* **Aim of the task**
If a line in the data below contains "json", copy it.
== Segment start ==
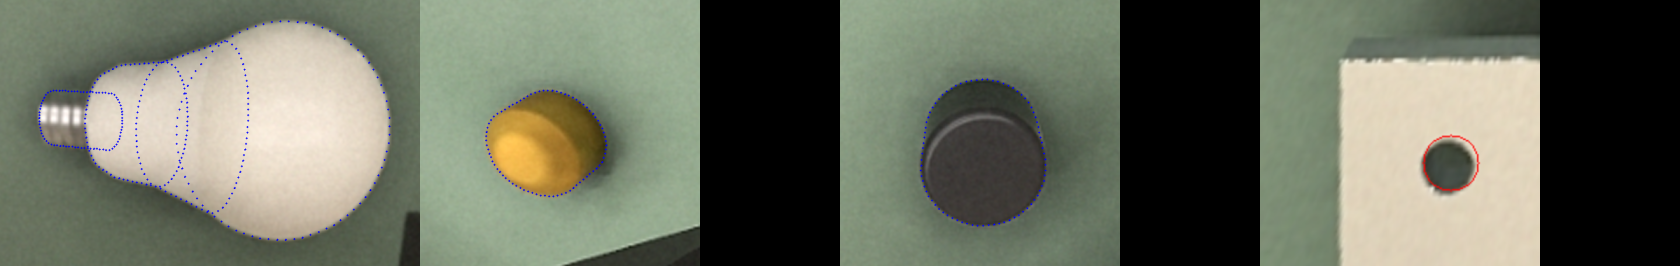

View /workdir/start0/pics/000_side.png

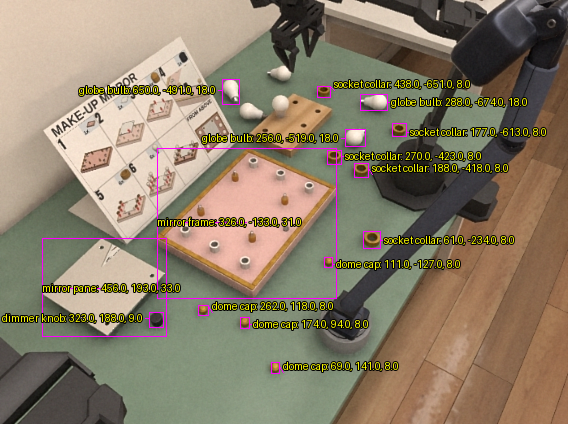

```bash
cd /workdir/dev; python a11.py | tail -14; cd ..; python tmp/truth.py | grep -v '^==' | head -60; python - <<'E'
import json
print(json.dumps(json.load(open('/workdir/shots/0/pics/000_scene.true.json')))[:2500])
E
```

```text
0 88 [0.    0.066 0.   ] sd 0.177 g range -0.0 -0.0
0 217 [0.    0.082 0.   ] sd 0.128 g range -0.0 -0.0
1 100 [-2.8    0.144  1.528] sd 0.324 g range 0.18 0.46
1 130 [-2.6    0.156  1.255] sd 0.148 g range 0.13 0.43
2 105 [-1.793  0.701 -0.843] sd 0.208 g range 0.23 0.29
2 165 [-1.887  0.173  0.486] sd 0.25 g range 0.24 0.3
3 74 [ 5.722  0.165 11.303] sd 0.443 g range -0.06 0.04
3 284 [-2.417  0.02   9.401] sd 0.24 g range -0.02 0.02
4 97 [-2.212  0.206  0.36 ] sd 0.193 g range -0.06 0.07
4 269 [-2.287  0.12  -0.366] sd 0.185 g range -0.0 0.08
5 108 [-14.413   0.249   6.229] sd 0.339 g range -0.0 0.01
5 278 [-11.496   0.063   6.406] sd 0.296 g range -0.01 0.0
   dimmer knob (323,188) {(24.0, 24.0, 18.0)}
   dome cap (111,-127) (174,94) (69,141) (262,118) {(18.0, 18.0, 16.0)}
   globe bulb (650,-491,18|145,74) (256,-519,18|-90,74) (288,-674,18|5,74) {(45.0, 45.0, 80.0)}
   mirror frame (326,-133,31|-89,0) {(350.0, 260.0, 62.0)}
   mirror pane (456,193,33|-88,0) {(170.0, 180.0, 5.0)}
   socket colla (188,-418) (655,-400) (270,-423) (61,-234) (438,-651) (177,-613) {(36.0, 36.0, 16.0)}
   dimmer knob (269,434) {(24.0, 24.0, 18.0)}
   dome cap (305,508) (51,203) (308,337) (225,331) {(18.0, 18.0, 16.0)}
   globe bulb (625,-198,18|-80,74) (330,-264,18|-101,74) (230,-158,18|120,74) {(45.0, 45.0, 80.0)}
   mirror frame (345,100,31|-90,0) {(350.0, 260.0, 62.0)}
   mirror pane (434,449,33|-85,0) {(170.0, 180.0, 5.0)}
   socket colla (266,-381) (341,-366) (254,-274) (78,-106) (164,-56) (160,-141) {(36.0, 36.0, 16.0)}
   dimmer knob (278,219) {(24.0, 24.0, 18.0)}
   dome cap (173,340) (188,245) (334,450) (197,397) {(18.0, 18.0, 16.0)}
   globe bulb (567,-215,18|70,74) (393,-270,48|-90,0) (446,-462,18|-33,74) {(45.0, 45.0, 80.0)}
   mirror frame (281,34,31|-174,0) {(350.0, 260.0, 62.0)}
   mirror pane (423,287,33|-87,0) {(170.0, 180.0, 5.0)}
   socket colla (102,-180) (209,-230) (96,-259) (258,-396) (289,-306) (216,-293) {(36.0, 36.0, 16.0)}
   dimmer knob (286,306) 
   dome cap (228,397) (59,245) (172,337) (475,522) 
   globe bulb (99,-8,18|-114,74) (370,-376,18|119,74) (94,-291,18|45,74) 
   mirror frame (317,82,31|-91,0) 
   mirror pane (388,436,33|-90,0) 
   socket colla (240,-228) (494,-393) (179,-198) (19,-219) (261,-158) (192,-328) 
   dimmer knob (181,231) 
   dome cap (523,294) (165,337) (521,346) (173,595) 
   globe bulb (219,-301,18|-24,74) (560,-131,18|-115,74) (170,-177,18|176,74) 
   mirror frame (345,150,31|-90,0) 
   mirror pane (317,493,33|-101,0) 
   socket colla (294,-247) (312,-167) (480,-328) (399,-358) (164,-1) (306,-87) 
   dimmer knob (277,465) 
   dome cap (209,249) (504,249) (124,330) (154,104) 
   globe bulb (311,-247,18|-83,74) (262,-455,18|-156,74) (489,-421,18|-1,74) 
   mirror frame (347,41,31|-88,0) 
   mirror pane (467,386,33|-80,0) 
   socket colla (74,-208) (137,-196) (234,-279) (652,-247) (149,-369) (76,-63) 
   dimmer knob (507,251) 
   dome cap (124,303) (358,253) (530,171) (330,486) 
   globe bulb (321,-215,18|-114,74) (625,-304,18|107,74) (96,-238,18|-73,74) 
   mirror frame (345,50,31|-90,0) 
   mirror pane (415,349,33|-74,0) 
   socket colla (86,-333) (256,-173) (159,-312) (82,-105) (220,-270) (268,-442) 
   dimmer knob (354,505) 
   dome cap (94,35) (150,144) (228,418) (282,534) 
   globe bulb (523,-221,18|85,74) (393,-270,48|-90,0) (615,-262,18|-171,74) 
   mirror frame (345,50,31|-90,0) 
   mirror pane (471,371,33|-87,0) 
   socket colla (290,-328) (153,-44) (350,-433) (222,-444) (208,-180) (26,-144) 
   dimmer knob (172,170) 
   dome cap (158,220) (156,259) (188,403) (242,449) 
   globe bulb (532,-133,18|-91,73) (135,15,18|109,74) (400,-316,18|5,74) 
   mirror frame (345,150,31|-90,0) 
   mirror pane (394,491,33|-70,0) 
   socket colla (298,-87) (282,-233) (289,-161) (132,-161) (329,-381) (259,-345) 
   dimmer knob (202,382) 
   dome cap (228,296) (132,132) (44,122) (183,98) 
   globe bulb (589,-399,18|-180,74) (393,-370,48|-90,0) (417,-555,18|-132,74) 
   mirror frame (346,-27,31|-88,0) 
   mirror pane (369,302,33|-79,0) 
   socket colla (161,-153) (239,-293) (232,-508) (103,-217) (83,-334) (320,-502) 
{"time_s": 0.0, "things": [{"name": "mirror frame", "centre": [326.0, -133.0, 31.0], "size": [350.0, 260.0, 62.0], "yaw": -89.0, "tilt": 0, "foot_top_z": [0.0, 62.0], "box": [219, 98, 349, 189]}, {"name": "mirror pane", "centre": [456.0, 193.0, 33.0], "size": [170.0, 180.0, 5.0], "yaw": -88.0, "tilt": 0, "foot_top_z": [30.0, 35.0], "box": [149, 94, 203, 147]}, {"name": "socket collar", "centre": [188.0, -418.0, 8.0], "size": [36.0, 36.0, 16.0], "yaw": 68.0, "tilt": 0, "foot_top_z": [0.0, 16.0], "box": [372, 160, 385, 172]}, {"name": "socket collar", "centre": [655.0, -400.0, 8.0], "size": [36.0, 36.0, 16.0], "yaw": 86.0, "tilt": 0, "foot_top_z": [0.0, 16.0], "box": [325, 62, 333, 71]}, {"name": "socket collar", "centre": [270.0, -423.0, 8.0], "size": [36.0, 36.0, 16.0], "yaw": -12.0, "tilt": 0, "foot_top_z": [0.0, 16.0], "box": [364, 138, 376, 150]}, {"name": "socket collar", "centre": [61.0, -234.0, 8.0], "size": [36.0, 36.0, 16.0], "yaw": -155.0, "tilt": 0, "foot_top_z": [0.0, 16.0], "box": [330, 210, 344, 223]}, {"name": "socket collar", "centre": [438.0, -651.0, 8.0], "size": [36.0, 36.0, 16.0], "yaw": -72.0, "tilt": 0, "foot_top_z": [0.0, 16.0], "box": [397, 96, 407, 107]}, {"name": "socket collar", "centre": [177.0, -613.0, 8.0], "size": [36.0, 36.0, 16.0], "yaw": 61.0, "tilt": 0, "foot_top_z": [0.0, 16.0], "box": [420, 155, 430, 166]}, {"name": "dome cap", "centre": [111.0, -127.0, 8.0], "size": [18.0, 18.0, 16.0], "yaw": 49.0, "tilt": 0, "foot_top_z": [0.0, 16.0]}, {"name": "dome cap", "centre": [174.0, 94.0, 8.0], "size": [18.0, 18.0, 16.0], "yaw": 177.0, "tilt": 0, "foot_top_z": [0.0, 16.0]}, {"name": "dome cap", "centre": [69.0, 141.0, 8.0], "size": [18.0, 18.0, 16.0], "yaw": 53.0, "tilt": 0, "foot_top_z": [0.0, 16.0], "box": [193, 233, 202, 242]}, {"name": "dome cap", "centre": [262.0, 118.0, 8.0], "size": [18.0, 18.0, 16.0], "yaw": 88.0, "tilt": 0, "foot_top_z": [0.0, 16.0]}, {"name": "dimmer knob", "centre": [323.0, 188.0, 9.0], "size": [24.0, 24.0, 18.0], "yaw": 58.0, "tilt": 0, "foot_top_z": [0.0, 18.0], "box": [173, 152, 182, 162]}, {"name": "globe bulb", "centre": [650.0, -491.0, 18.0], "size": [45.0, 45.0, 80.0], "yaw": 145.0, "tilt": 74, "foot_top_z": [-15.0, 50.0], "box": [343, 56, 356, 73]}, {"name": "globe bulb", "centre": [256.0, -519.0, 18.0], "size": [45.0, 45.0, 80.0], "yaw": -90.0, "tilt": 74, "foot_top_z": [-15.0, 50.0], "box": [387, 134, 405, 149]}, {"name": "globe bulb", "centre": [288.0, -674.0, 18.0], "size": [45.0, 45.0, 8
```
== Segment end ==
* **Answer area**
import json
print(json.dumps(json.load(open('/workdir/shots/0/pics/000_scene.true.json')))[:2500])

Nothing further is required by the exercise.